Transaction of the Japan Society for Simulation Technology Volume 1, Issue 4

ProteinDF: An All-electron Density Functional Program Package for Proteins

ProteinDF is a density functional program, which is designed to perform molecular orbital calculations on large bio-molecules such as proteins. In ProteinDF, the standard Gaussian basis sets and the resolution of identity method are employed and it is implemented using the object oriented program language, C++. In this study, we report that we have succeeded in the implementation of the B3LYP in ProteinDF. The B3LYP is one of the most reliable density functionals and more accurate electronic structure calculations on proteins become available.
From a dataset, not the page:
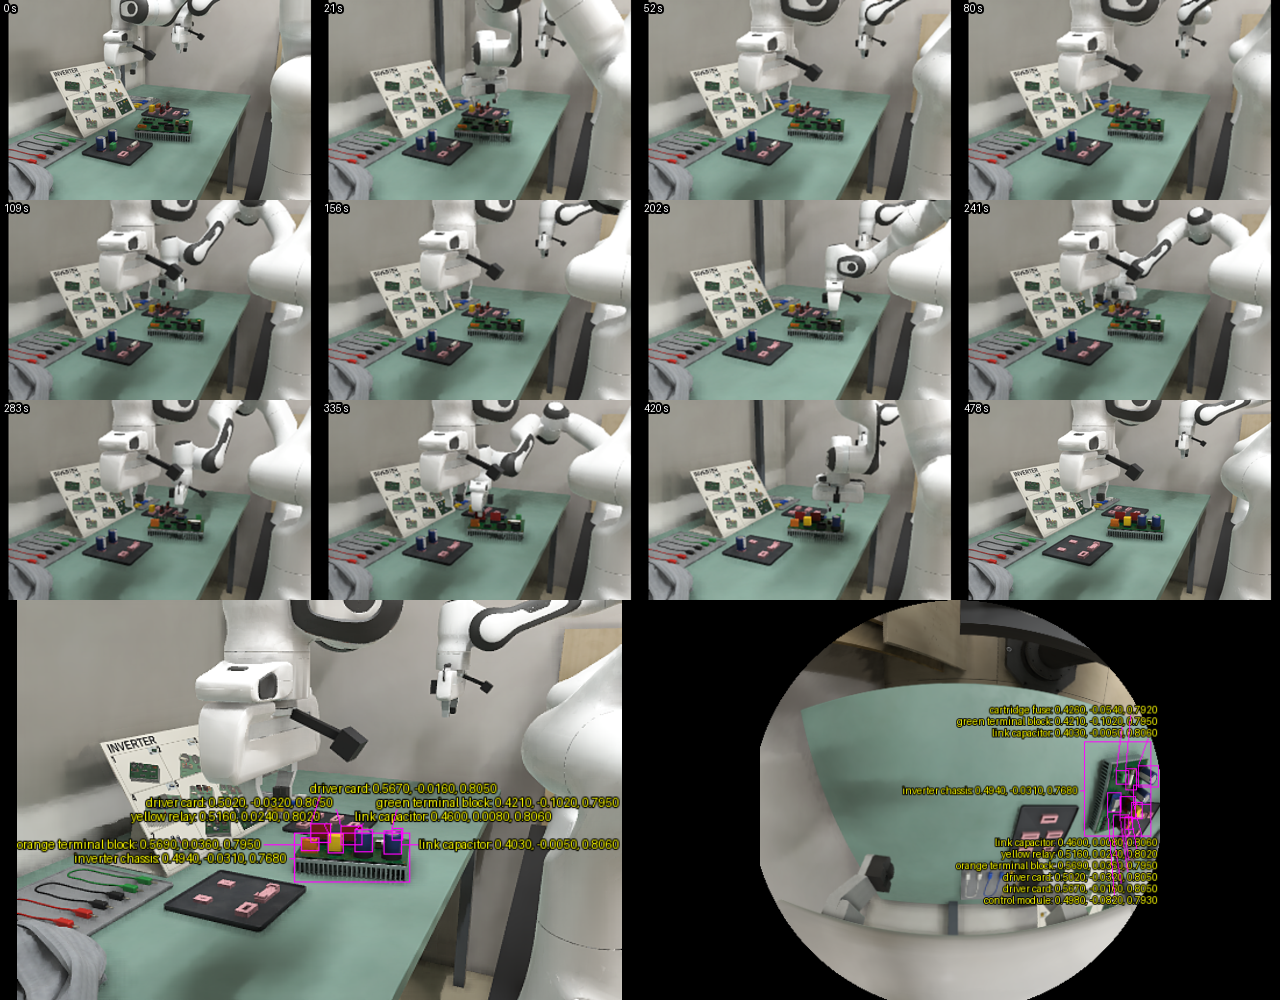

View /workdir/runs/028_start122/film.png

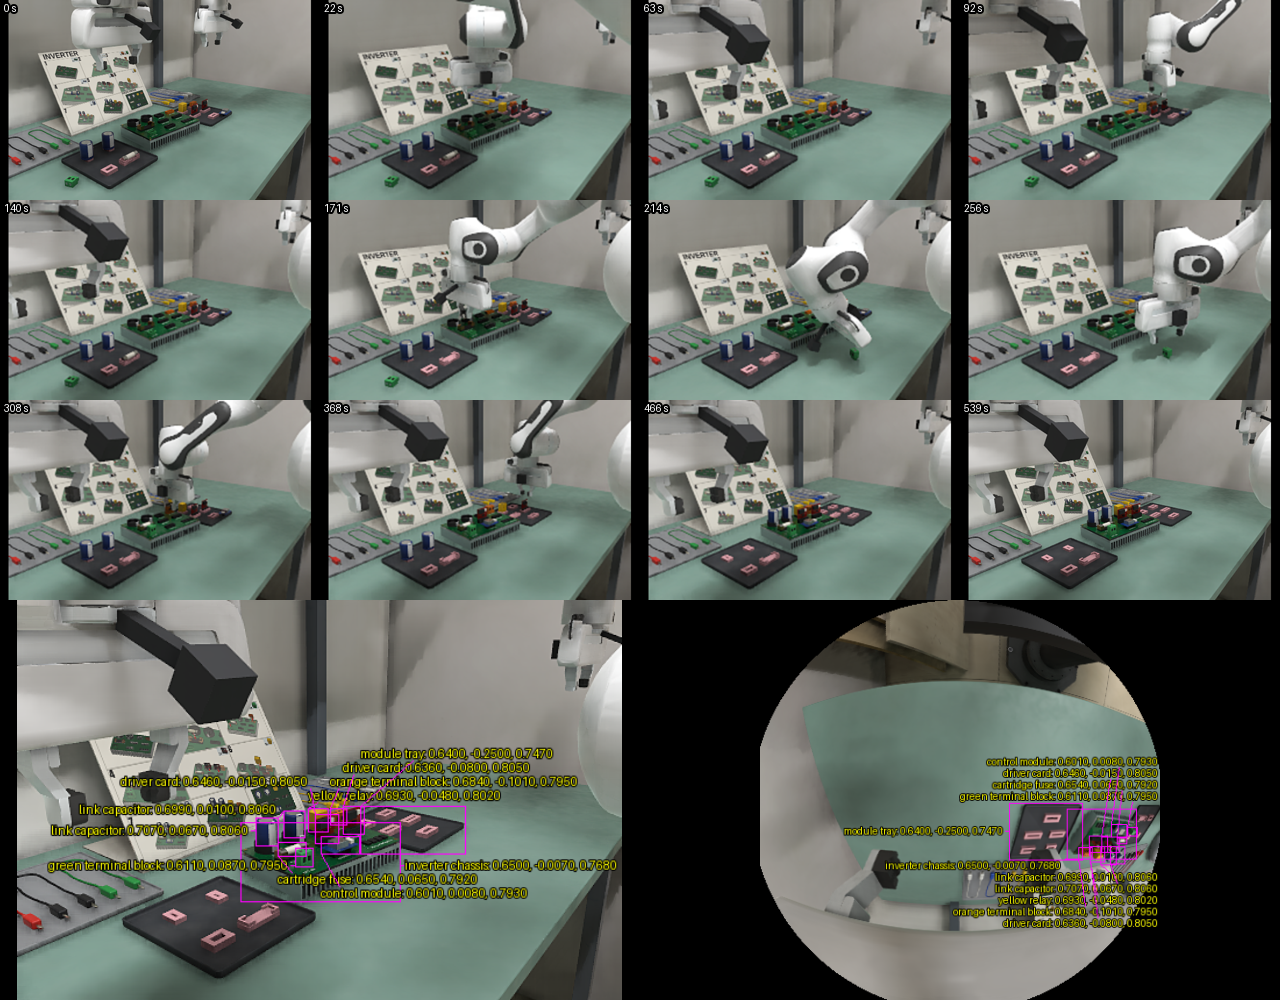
In this paper, we report details of our program implementation stressing the program tuning and parallelization, followed by some pilot calculations.

Effect of Shear Flow on the Self-diffusion of Microorganisms in a Semi-dilute Suspension

In this paper, the effect of the imposed shear flow on the diffusion of swimming model micro-organisms in a semi-dilute suspension is investigated. A swimming micro-organism is modelled as a squirming sphere with prescribed tangential surface velocity. Effects of inertia and Brownian motion are neglected. The three-dimensional movement of 27 identical squirmers in a simple shear flow, contained in a cube with periodic boundary conditions, is computed, for random initial positions and orientations, by the Stokesian-dynamics method. When a shear flow is induced in the suspension, the diffusion tensor is no longer isotropic. We investigated the effect of the shear rate, squirming velocity, squirming mode and volume fraction on the unisotropic property of the diffusion tensor. The results show that the diffusivity, when it exists, is strongly dependent on the direction relative to the shear flow, the squirming velocity and the volume fraction.

Wrinkle Characteristics Analysis of Human Skin with Age-Related Alteration of Mechanical Properties

Human skin consists of epidermis, dermis and hypodermis, and their constitutions and mechanical properties are quite different. From the biomechanical standpoint, we have proposed a five-layered skin model and an aging model, where the elastic constants and thicknesses alter linearly with aging, and found that the specific buckling mode switches from the stratum corneum buckling to the epidermis buckling in the aging process. The buckling mode switch (BMS) causes a sudden enlargement of wrinkles and an increase of mechanical damages, and consequently leads to a rapid formation of permanent aged wrinkles. In this study, we used a three-layered skin model for further investigation on the validity of BMS, since the upper three layers were enough to investigate the BMS. We first clarified the buckling characteristics of multilayered structure and the mechanism of BMS, and next showed the occurrence point of BMS and its possibility through a parametric study on the specific buckling mode within the feasible range of the elastic constants and thicknesses. Moreover, we confirmed that our aging scenario with the BMS was consistent with the actual age-related changes in the material parameters, and found that the aging process of skin may cause the BMS.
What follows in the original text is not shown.